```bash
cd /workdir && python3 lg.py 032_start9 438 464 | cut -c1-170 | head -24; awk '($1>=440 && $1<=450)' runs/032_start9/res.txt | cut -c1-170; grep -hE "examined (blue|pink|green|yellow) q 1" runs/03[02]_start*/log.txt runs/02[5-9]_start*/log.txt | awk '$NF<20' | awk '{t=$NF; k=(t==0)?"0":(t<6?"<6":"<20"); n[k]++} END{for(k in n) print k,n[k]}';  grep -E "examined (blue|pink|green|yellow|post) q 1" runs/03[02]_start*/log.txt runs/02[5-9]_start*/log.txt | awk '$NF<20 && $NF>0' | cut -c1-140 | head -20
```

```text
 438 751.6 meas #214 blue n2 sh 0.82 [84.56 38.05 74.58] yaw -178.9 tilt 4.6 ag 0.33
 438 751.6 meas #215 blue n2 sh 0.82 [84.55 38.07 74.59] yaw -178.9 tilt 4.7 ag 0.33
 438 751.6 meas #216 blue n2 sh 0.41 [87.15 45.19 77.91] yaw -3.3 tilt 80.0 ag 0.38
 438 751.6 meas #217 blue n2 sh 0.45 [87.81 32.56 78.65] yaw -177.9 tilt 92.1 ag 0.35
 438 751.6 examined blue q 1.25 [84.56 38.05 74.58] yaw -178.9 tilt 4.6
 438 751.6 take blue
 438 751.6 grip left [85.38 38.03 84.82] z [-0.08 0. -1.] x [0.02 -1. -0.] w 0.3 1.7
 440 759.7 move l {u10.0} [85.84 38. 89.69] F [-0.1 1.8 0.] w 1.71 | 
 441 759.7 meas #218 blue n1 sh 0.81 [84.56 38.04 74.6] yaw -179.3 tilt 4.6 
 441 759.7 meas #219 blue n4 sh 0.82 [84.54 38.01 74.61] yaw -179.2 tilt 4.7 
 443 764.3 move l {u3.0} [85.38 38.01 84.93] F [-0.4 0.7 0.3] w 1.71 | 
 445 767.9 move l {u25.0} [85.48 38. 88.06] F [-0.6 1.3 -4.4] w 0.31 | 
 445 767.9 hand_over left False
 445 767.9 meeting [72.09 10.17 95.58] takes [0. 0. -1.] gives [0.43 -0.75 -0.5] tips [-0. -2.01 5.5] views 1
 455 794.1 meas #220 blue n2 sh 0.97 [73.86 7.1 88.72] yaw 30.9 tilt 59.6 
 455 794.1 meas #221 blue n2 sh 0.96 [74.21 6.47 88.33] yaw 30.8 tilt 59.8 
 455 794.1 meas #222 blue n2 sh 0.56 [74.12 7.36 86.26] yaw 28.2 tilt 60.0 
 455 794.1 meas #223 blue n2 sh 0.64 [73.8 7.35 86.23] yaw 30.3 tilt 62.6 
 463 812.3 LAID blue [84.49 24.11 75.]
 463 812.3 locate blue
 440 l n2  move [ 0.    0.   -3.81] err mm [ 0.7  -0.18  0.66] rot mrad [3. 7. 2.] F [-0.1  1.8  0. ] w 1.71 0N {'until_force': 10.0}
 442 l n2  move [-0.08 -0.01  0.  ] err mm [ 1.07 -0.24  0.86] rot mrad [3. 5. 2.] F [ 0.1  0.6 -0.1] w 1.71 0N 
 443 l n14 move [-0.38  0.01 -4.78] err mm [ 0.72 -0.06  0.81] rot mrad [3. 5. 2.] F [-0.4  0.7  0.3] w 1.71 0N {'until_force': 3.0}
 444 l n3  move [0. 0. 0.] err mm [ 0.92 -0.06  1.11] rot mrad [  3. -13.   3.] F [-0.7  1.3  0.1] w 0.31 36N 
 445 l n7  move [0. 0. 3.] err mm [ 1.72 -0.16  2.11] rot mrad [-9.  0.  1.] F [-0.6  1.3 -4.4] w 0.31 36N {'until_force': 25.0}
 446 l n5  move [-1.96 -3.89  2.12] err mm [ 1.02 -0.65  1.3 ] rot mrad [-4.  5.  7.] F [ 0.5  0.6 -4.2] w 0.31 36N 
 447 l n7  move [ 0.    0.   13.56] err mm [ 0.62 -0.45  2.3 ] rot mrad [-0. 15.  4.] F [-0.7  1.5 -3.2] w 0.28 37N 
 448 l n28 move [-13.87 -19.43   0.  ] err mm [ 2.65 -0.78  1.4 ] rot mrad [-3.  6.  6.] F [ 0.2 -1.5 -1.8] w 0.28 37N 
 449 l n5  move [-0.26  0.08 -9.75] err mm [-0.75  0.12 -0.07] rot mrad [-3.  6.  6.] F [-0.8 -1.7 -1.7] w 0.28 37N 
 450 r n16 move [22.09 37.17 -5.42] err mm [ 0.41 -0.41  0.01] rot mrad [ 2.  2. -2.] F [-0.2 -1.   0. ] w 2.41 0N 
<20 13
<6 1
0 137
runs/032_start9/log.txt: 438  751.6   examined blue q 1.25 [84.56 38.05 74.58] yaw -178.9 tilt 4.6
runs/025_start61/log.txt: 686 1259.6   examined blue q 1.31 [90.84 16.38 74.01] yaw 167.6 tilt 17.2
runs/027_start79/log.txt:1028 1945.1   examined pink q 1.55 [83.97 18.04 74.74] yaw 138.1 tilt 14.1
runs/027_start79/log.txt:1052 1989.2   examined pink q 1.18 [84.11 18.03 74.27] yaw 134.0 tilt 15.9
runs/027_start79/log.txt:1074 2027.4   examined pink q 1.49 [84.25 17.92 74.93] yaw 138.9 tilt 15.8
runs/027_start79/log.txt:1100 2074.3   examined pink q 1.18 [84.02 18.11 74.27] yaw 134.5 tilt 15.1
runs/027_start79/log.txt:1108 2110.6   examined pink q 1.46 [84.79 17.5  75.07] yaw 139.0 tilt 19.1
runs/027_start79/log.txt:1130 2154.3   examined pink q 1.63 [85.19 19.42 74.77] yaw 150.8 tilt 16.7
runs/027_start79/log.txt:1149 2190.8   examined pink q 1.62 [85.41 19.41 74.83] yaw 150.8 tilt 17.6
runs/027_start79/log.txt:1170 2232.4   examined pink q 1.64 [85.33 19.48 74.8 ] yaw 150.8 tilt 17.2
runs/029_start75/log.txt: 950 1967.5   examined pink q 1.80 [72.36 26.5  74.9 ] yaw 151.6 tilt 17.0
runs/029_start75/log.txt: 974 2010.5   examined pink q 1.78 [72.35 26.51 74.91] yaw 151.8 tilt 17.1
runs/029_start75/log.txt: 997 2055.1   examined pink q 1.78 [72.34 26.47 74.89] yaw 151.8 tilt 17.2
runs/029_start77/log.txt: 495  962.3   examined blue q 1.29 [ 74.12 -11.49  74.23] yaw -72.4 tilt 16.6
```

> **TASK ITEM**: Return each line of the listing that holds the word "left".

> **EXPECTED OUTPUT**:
 438 751.6 grip left [85.38 38.03 84.82] z [-0.08 0. -1.] x [0.02 -1. -0.] w 0.3 1.7
 445 767.9 hand_over left False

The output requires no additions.